The healing and inclusive power of dance

For Iatua Felagai Taito, masters student in the Dance Studies Programme at the University of Auckland, dance is a way to explore his many intersecting identities, to express himself as a Christian, as an Aotearoa New Zealand-born Samoan and as a queer man.

Iatua Felagai Taito says he only recently discovered the healing power of dance.

He hadn’t planned to study dance when he first left school, Waitakere College. He first enrolled for a bachelors degree at the former Pacific Institute of Performing Arts (PIPA) where he imagined he would major in drama or theatre and/or Pacific Studies, but where dance was a required part of the degree.

He had reservations. “I had danced in Polyfest and enjoyed that, but I didn’t think that much of it.

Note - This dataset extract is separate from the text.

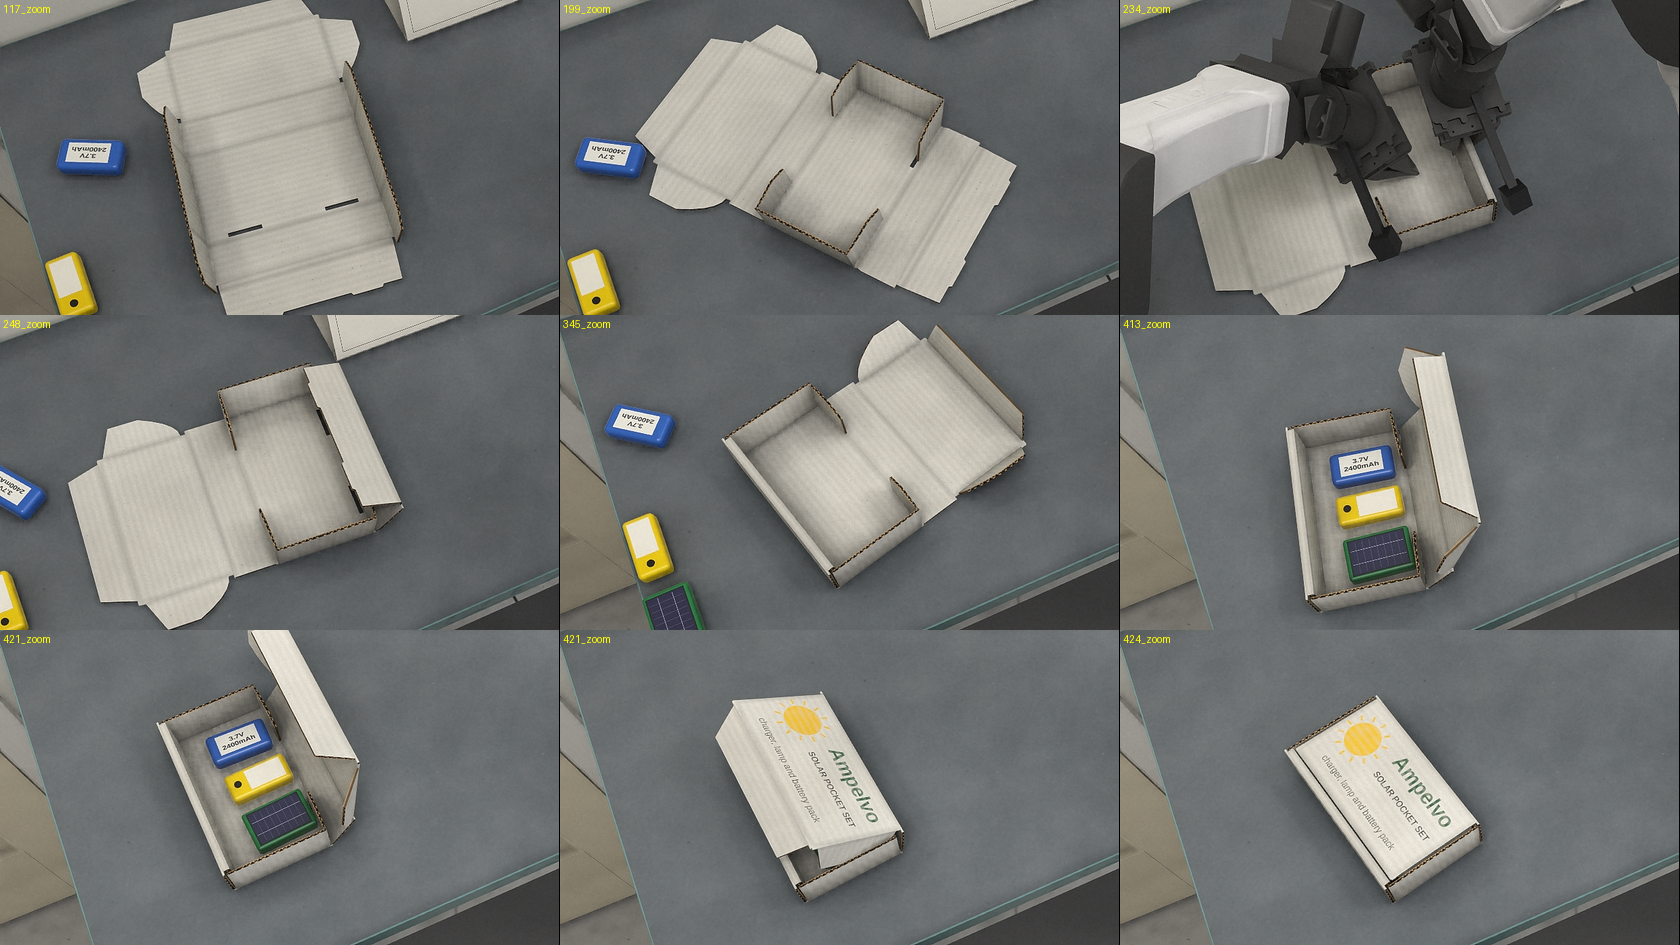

I was affirming and reassuring to my Samoan identity, but it didn’t spark particular interest in pursuing dance.”

As he discovered as a student in contemporary and cultural dance classes at PIPA, dance wasn’t all about the aesthetic, or the visually appealing spectacle “but the internal feeling you get from it”.

“I had a lot of grief carried in my body and I didn’t know that dance could be so healing.” The dance solo he performed at the end of his first year was choreographed and performed as a conversation with his mother, who died when he was 11.

It was called Stairway to Heaven, after the Korean TV series that aired in 2004. “Mum and I loved watching Asian dramas, especially this Korean TV series. And the soundtrack was amazing, and I used that soundtrack in my dance solo as a way to pay homage to my mum, as this series is very sentimental to me and to her.

“I wanted to have a conversation with my mum, through dance. What I was telling her is ‘I’m okay, I’m safe, I’m following my dreams’. I think she knew I was queer and needed more protection than her other children, so I wanted to let her know ‘I’m okay, and you made me feel safe’.”
 

I wanted to have a conversation with my mum, through dance. What I was telling her is ‘I’m okay, I’m safe, I’m following my dreams’. 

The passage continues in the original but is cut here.